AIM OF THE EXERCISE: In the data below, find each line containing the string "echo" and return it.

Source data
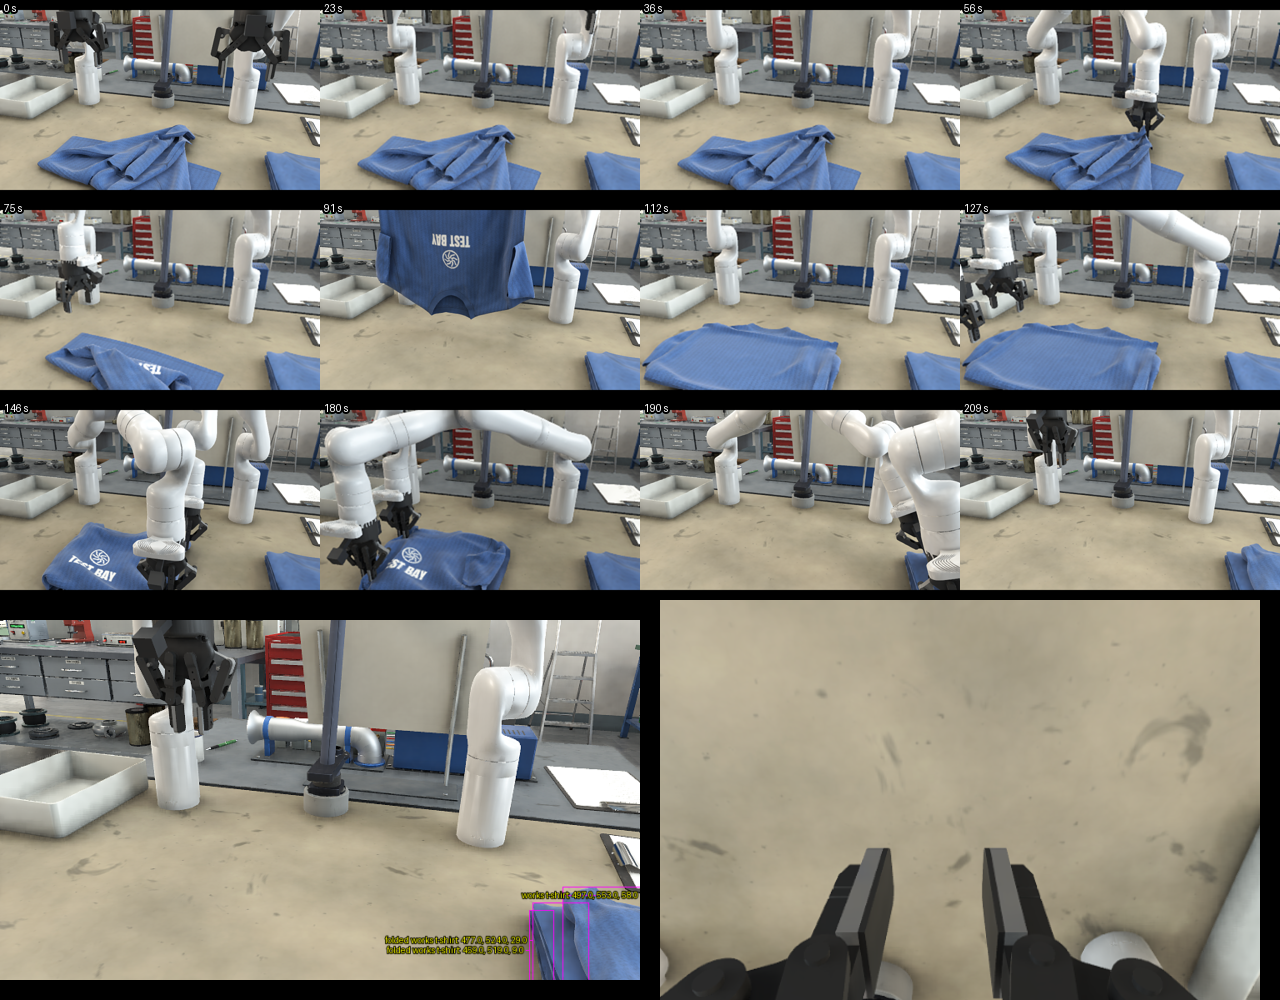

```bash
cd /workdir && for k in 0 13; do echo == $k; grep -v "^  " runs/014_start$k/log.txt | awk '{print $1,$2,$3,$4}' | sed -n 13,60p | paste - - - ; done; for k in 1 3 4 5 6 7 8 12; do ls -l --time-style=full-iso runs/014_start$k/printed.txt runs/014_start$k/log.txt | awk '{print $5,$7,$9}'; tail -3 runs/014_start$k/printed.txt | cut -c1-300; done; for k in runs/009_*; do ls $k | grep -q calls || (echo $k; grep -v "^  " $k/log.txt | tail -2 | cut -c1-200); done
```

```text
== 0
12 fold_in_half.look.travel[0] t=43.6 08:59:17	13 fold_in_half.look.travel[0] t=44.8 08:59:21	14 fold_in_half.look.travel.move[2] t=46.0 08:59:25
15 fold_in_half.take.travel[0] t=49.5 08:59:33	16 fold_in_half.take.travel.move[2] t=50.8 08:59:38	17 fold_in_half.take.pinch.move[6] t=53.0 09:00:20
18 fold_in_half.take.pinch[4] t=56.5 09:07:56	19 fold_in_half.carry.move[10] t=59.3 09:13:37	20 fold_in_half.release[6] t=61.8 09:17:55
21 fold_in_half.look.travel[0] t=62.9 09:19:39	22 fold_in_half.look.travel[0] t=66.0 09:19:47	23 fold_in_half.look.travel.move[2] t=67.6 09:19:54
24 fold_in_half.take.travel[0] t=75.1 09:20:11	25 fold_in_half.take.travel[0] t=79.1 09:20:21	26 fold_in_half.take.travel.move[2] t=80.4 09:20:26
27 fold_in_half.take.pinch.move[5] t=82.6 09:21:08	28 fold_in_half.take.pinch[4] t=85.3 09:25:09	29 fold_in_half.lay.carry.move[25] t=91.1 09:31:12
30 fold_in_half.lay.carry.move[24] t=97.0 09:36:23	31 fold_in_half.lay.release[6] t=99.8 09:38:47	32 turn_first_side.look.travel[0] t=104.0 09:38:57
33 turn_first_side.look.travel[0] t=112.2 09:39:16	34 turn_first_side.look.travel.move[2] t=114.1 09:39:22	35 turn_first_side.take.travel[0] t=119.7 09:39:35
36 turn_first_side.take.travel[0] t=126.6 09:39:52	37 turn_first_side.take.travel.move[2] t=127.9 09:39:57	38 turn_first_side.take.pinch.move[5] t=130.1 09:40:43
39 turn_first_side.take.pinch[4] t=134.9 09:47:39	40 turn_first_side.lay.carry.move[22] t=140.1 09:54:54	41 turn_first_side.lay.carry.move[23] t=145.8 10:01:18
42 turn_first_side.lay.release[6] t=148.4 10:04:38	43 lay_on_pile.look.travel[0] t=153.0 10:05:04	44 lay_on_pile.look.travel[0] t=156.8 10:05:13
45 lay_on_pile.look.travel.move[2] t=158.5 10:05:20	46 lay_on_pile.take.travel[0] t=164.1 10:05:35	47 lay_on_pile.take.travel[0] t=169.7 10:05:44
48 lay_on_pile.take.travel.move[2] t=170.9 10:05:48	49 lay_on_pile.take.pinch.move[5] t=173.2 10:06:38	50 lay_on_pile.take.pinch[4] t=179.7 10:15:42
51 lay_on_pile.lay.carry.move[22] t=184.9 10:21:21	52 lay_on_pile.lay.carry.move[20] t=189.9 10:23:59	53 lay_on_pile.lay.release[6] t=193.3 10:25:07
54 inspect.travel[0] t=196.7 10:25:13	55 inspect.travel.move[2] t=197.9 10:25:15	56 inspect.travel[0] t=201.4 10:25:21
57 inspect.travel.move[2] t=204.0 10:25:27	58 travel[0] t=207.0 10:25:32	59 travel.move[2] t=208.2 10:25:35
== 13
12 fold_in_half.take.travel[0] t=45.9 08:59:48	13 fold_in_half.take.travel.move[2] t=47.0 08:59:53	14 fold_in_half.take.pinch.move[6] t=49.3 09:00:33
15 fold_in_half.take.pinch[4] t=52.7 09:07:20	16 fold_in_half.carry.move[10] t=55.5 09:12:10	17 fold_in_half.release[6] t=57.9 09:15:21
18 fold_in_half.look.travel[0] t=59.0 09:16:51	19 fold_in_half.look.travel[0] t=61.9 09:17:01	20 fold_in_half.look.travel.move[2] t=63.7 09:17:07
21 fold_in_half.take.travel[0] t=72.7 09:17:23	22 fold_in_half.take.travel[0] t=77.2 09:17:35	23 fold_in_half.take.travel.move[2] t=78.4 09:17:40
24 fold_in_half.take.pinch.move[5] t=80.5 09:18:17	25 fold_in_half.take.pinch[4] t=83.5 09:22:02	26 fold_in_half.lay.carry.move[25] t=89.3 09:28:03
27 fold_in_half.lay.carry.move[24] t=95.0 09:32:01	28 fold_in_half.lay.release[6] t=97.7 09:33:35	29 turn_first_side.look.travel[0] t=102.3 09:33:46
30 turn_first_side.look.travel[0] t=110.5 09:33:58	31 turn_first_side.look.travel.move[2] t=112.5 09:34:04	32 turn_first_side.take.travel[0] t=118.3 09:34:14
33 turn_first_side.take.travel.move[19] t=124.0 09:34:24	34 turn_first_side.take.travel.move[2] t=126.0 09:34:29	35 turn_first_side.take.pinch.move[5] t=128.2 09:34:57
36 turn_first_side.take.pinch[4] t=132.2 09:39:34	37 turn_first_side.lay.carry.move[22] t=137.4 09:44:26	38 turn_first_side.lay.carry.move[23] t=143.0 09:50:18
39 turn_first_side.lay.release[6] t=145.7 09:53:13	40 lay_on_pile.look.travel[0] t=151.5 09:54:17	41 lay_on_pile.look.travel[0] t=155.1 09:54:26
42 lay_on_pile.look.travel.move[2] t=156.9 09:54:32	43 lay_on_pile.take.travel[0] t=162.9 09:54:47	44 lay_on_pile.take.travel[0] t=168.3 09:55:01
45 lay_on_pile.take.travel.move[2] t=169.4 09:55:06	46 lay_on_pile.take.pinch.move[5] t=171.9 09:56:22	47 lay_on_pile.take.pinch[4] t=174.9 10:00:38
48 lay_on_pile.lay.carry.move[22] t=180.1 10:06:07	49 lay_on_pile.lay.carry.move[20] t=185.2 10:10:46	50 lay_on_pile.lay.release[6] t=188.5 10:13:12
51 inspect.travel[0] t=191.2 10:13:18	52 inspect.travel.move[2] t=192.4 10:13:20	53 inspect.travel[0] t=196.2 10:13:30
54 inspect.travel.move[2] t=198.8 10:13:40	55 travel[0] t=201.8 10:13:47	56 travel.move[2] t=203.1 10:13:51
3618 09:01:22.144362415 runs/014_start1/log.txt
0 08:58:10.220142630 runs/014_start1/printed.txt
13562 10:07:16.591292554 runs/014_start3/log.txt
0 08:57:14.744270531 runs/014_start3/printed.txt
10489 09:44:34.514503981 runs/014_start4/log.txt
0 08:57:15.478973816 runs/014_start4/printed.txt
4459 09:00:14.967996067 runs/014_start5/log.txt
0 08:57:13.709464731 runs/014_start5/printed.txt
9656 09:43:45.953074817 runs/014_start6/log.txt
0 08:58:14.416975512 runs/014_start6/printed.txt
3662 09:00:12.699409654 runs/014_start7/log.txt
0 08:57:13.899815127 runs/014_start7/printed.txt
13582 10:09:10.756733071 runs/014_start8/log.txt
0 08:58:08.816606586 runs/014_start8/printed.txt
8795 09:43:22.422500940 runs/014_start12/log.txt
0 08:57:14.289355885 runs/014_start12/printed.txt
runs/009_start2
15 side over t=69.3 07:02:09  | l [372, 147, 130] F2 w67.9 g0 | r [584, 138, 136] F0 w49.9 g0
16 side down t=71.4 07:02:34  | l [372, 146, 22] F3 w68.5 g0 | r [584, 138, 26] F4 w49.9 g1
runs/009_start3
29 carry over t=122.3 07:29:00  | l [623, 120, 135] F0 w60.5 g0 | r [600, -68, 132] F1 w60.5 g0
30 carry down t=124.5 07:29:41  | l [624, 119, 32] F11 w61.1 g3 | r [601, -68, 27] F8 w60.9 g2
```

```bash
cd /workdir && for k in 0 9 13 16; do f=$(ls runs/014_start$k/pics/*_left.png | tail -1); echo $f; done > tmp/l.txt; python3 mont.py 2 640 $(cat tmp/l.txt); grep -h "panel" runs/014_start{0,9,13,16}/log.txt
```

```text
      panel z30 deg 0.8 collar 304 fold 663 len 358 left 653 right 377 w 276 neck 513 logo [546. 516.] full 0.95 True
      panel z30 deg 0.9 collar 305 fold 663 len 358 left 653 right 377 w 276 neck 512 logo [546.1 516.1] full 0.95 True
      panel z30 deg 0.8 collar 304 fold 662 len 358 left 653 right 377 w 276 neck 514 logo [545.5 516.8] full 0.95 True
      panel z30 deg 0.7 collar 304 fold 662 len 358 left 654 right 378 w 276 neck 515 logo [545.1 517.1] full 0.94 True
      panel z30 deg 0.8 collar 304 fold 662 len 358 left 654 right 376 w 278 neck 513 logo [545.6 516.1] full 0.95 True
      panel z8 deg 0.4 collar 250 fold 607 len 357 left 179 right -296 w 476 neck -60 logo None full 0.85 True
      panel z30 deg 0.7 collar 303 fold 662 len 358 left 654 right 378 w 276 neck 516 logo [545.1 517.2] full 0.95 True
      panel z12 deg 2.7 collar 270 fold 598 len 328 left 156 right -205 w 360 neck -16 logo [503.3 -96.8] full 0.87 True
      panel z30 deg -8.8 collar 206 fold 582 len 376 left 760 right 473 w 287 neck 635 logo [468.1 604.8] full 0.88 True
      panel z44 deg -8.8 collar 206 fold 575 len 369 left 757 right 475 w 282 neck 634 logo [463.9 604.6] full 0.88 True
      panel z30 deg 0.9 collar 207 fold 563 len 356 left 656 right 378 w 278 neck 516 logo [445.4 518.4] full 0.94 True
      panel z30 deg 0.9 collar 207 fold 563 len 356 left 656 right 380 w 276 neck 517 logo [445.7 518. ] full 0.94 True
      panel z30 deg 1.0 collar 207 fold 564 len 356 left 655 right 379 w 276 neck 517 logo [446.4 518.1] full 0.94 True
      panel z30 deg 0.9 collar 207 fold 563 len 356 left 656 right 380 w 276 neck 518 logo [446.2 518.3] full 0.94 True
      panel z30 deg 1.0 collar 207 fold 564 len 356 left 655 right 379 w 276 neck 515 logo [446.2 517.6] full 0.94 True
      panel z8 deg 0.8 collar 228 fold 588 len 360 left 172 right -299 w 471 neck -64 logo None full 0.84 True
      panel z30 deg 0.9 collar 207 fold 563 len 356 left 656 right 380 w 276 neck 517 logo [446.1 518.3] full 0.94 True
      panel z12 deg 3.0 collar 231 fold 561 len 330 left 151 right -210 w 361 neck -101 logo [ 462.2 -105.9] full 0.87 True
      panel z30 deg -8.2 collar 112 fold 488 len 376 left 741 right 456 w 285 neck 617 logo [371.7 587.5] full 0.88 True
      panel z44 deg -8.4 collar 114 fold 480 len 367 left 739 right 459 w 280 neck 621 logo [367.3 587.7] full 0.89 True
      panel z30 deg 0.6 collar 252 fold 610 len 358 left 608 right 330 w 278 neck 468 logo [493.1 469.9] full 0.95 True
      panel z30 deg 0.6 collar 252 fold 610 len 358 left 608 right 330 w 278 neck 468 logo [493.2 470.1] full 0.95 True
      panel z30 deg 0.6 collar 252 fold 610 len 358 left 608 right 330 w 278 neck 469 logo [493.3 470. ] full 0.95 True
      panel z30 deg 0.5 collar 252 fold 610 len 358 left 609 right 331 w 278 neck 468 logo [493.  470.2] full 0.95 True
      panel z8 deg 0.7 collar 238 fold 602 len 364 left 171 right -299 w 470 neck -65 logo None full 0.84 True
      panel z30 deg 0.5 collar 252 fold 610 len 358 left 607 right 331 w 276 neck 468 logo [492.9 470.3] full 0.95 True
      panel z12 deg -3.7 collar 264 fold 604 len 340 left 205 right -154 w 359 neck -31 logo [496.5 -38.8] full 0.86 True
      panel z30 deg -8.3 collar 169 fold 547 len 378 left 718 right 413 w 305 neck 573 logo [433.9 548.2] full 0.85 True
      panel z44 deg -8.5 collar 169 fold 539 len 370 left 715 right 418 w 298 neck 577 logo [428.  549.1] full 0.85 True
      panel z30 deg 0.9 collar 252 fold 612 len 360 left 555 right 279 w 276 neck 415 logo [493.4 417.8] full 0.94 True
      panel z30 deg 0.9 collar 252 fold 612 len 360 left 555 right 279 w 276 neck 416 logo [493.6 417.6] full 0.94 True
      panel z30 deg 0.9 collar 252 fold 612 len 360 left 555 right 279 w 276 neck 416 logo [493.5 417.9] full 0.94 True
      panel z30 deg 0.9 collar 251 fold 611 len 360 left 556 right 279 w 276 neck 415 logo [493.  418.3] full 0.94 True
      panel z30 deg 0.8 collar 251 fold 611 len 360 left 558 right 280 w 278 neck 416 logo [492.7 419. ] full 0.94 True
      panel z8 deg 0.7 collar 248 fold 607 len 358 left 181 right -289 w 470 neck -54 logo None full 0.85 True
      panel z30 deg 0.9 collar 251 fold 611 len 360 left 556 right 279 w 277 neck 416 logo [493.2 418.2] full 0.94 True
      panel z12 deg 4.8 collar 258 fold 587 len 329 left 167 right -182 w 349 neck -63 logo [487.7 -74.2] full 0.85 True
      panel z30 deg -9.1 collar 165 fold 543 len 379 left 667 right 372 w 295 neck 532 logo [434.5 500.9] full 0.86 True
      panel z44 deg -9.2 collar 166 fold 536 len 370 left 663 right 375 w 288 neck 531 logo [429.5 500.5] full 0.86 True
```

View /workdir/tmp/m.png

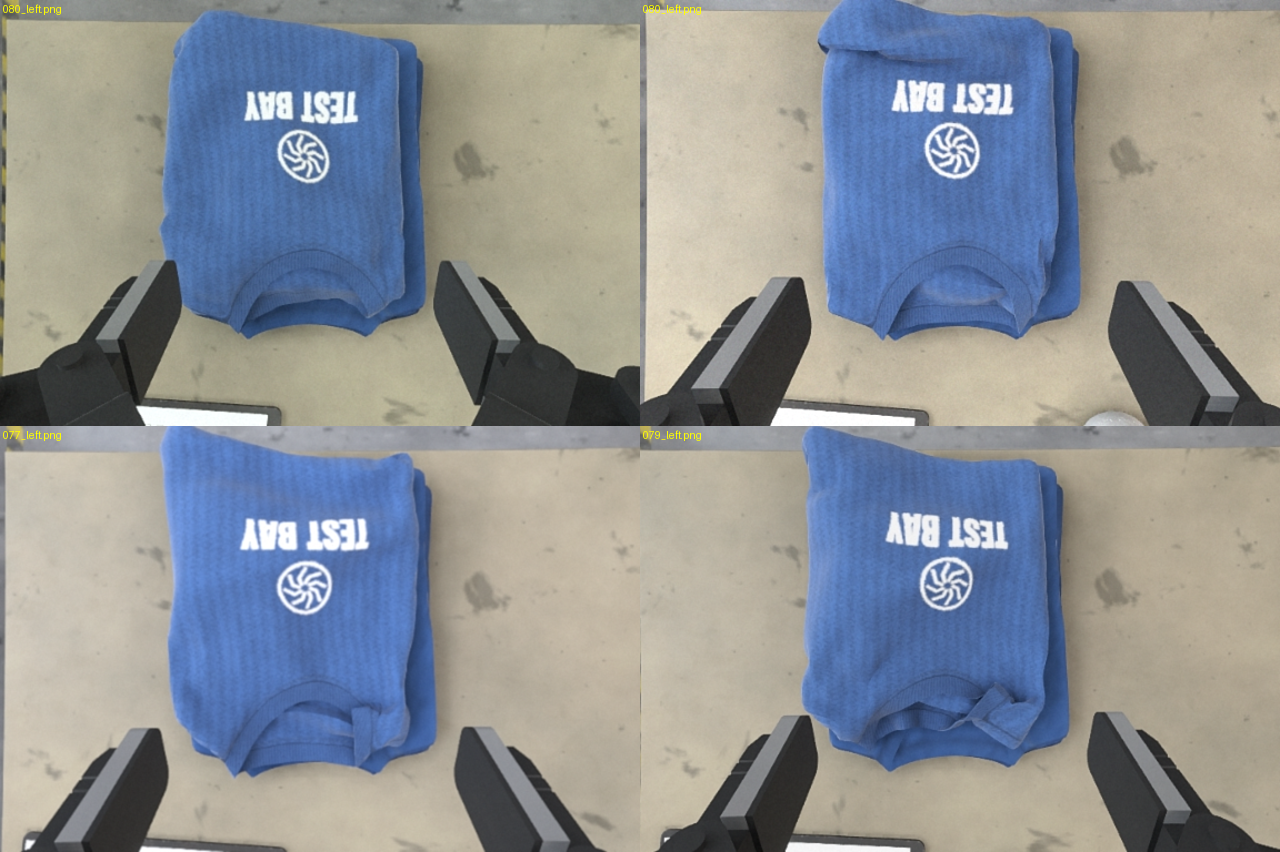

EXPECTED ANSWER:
cd /workdir && for k in 0 13; do echo == $k; grep -v "^  " runs/014_start$k/log.txt | awk '{print $1,$2,$3,$4}' | sed -n 13,60p | paste - - - ; done; for k in 1 3 4 5 6 7 8 12; do ls -l --time-style=full-iso runs/014_start$k/printed.txt runs/014_start$k/log.txt | awk '{print $5,$7,$9}'; tail -3 runs/014_start$k/printed.txt | cut -c1-300; done; for k in runs/009_*; do ls $k | grep -q calls || (echo $k; grep -v "^  " $k/log.txt | tail -2 | cut -c1-200); done
cd /workdir && for k in 0 9 13 16; do f=$(ls runs/014_start$k/pics/*_left.png | tail -1); echo $f; done > tmp/l.txt; python3 mont.py 2 640 $(cat tmp/l.txt); grep -h "panel" runs/014_start{0,9,13,16}/log.txt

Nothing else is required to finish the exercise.